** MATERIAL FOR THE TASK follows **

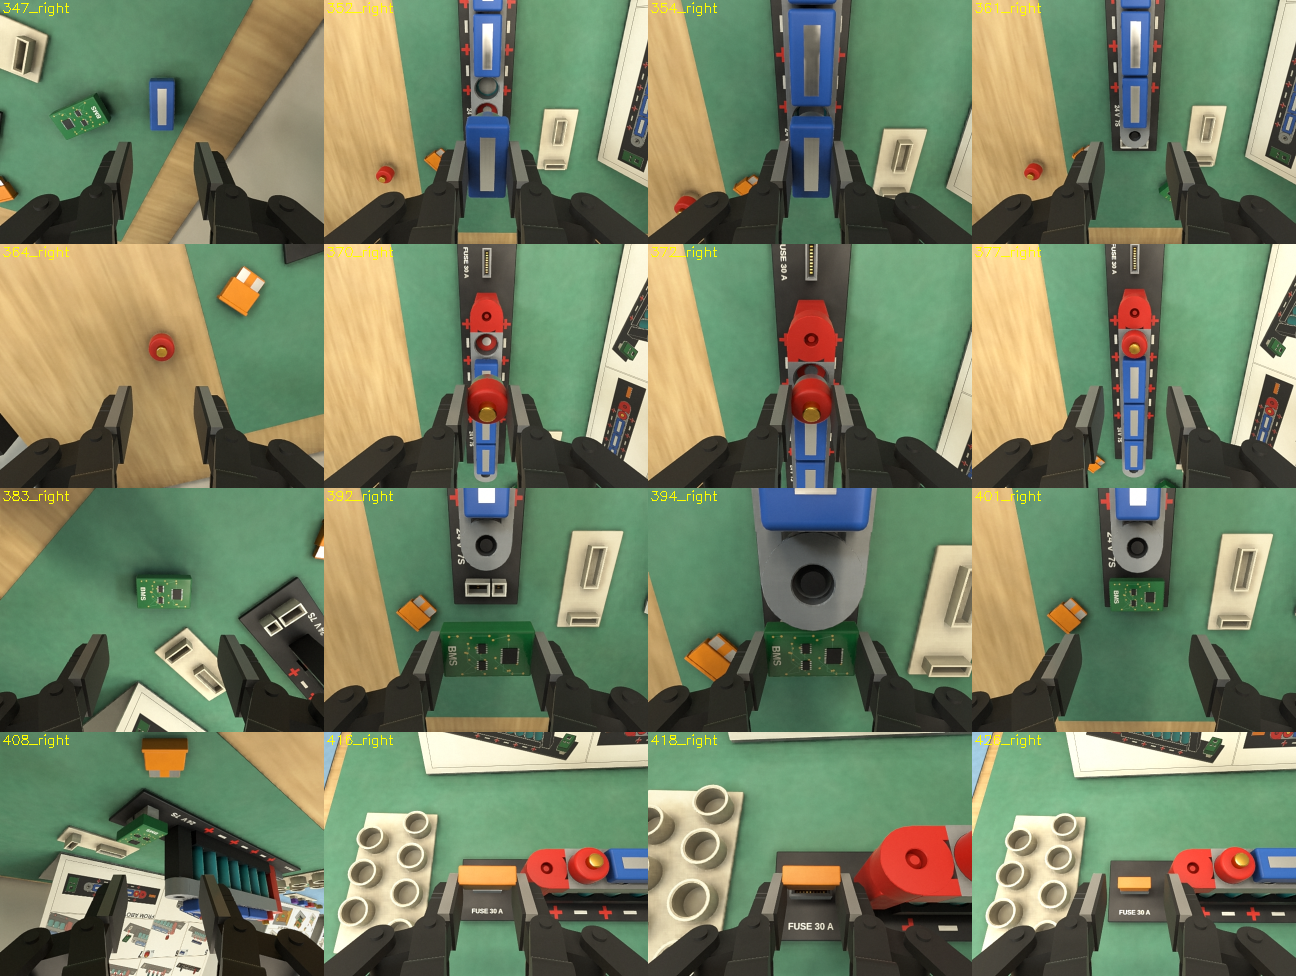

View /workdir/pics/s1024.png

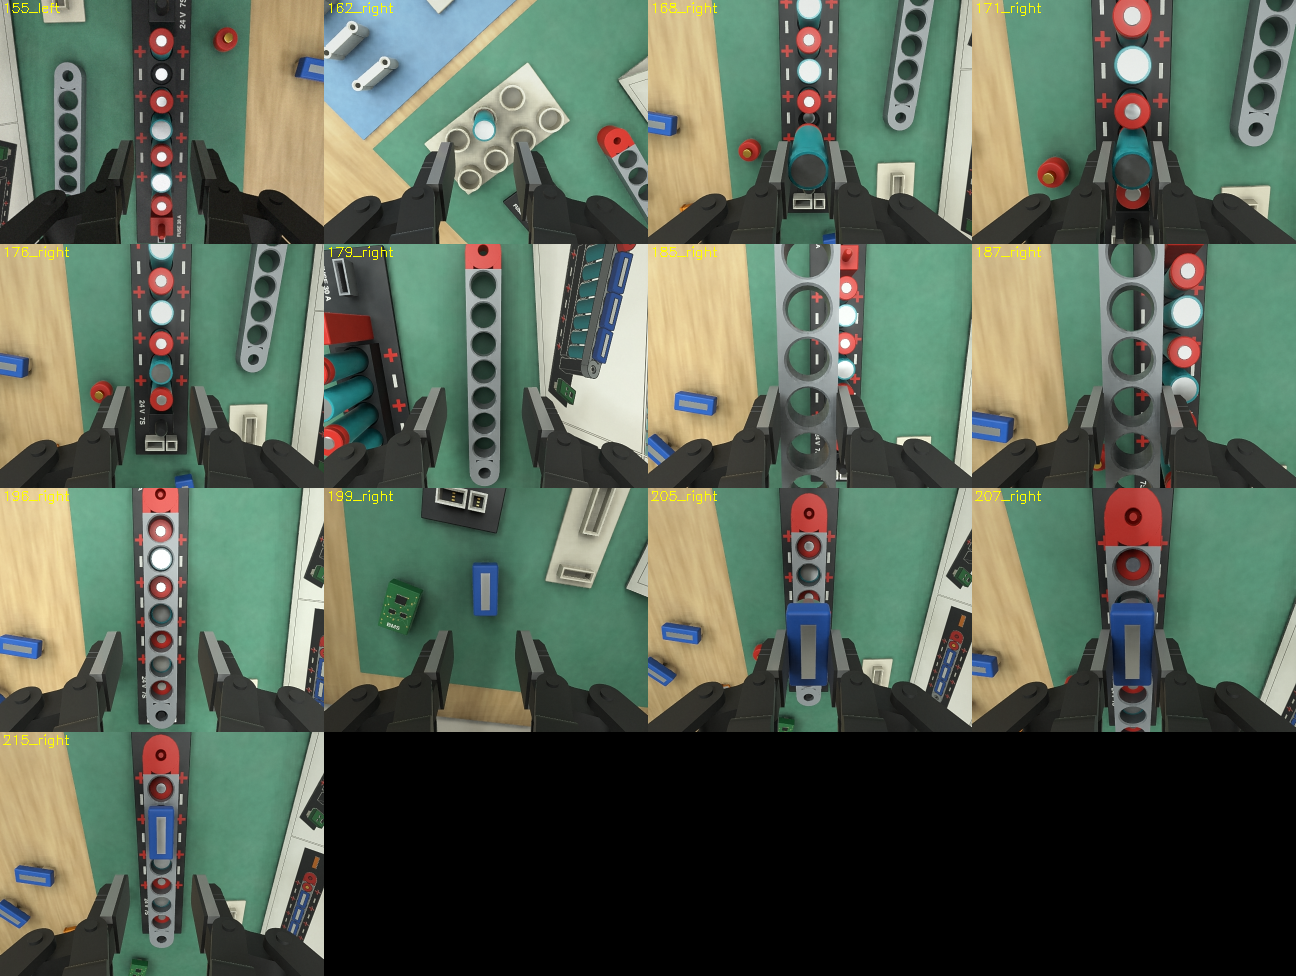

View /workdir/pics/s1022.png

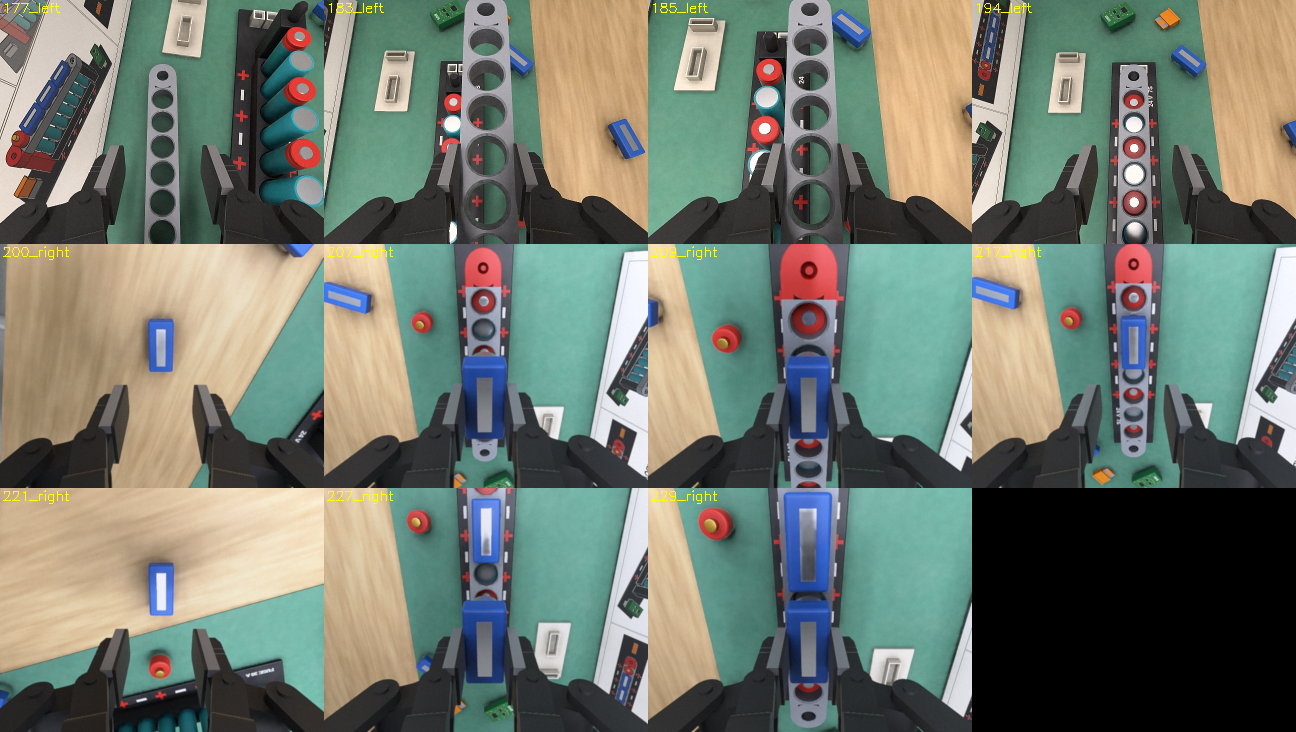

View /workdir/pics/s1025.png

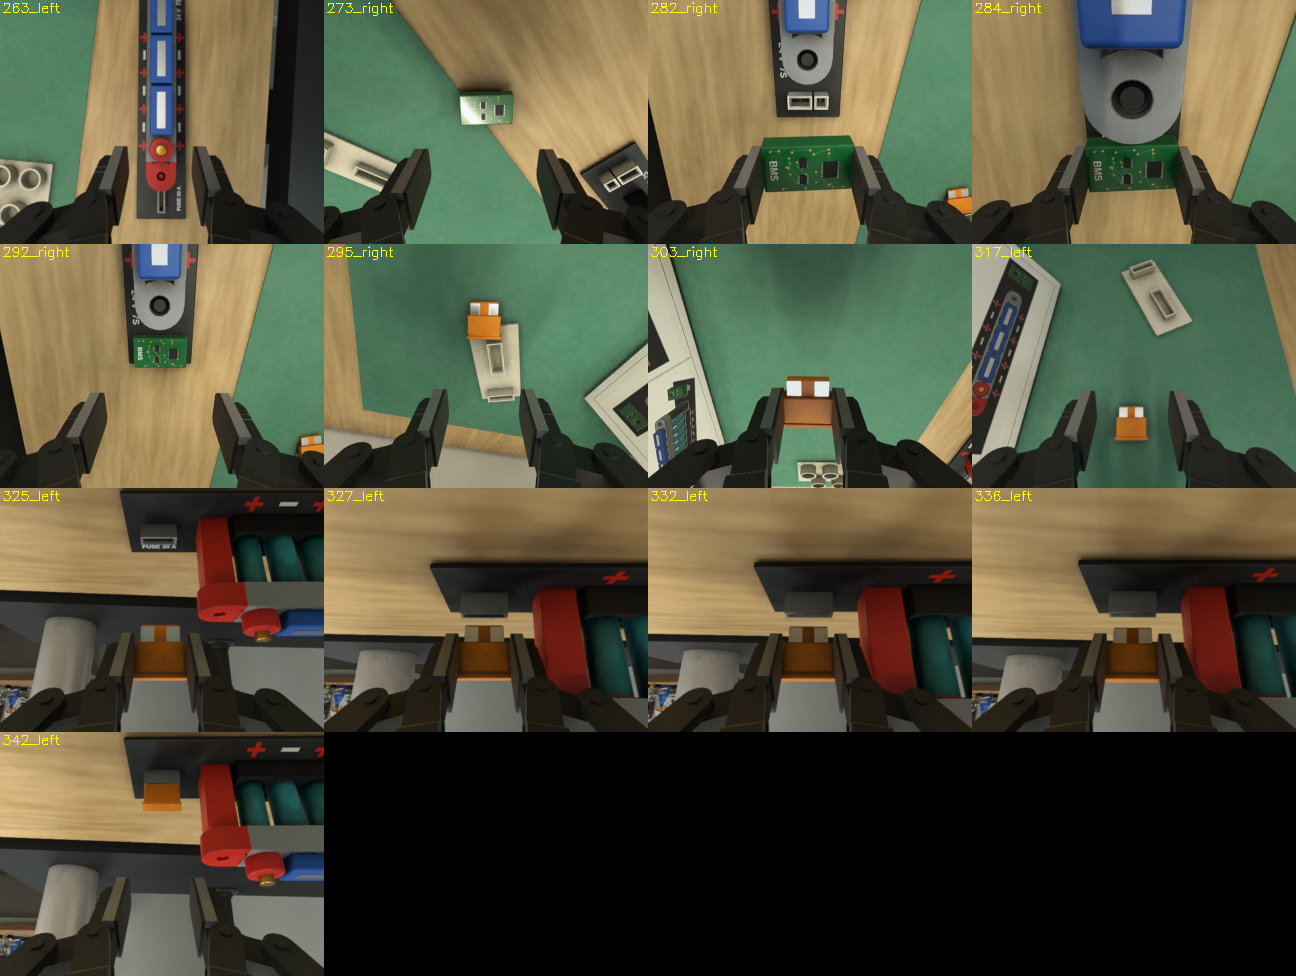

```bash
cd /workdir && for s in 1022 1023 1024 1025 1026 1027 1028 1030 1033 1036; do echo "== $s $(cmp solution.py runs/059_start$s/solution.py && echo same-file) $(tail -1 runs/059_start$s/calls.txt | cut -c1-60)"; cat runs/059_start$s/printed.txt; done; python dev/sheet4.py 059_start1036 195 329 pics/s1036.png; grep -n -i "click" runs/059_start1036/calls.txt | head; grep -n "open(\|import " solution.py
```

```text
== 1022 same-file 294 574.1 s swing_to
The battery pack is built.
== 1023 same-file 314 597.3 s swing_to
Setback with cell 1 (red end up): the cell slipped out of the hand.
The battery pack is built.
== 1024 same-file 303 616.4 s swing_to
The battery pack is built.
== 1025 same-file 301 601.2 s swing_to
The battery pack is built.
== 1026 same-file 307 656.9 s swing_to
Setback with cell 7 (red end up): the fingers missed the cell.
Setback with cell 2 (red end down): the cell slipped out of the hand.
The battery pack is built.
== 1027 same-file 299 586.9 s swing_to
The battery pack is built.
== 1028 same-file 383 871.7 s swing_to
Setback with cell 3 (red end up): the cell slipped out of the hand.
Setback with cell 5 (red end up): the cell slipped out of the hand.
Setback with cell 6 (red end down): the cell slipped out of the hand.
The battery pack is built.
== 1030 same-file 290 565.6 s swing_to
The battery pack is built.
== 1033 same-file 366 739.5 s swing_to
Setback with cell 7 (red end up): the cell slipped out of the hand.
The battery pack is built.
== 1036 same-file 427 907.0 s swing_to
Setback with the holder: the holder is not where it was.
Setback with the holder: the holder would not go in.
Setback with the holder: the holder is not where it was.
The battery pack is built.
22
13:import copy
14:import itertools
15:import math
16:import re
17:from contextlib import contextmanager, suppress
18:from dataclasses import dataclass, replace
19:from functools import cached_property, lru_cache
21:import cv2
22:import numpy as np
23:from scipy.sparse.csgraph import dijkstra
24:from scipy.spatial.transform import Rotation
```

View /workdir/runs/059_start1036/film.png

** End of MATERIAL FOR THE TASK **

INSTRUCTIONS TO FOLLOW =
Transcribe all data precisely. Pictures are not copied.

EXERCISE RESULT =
View /workdir/pics/s1024.png


View /workdir/pics/s1022.png


View /workdir/pics/s1025.png


```bash
cd /workdir && for s in 1022 1023 1024 1025 1026 1027 1028 1030 1033 1036; do echo "== $s $(cmp solution.py runs/059_start$s/solution.py && echo same-file) $(tail -1 runs/059_start$s/calls.txt | cut -c1-60)"; cat runs/059_start$s/printed.txt; done; python dev/sheet4.py 059_start1036 195 329 pics/s1036.png; grep -n -i "click" runs/059_start1036/calls.txt | head; grep -n "open(\|import " solution.py
```

```text
== 1022 same-file 294 574.1 s swing_to
The battery pack is built.
== 1023 same-file 314 597.3 s swing_to
Setback with cell 1 (red end up): the cell slipped out of the hand.
The battery pack is built.
== 1024 same-file 303 616.4 s swing_to
The battery pack is built.
== 1025 same-file 301 601.2 s swing_to
The battery pack is built.
== 1026 same-file 307 656.9 s swing_to
Setback with cell 7 (red end up): the fingers missed the cell.
Setback with cell 2 (red end down): the cell slipped out of the hand.
The battery pack is built.
== 1027 same-file 299 586.9 s swing_to
The battery pack is built.
== 1028 same-file 383 871.7 s swing_to
Setback with cell 3 (red end up): the cell slipped out of the hand.
Setback with cell 5 (red end up): the cell slipped out of the hand.
Setback with cell 6 (red end down): the cell slipped out of the hand.
The battery pack is built.
== 1030 same-file 290 565.6 s swing_to
The battery pack is built.
== 1033 same-file 366 739.5 s swing_to
Setback with cell 7 (red end up): the cell slipped out of the hand.
The battery pack is built.
== 1036 same-file 427 907.0 s swing_to
Setback with the holder: the holder is not where it was.
Setback with the holder: the holder would not go in.
Setback with the holder: the holder is not where it was.
The battery pack is built.
22
13:import copy
14:import itertools
15:import math
16:import re
17:from contextlib import contextmanager, suppress
18:from dataclasses import dataclass, replace
19:from functools import cached_property, lru_cache
21:import cv2
22:import numpy as np
23:from scipy.sparse.csgraph import dijkstra
24:from scipy.spatial.transform import Rotation
```

View /workdir/runs/059_start1036/film.png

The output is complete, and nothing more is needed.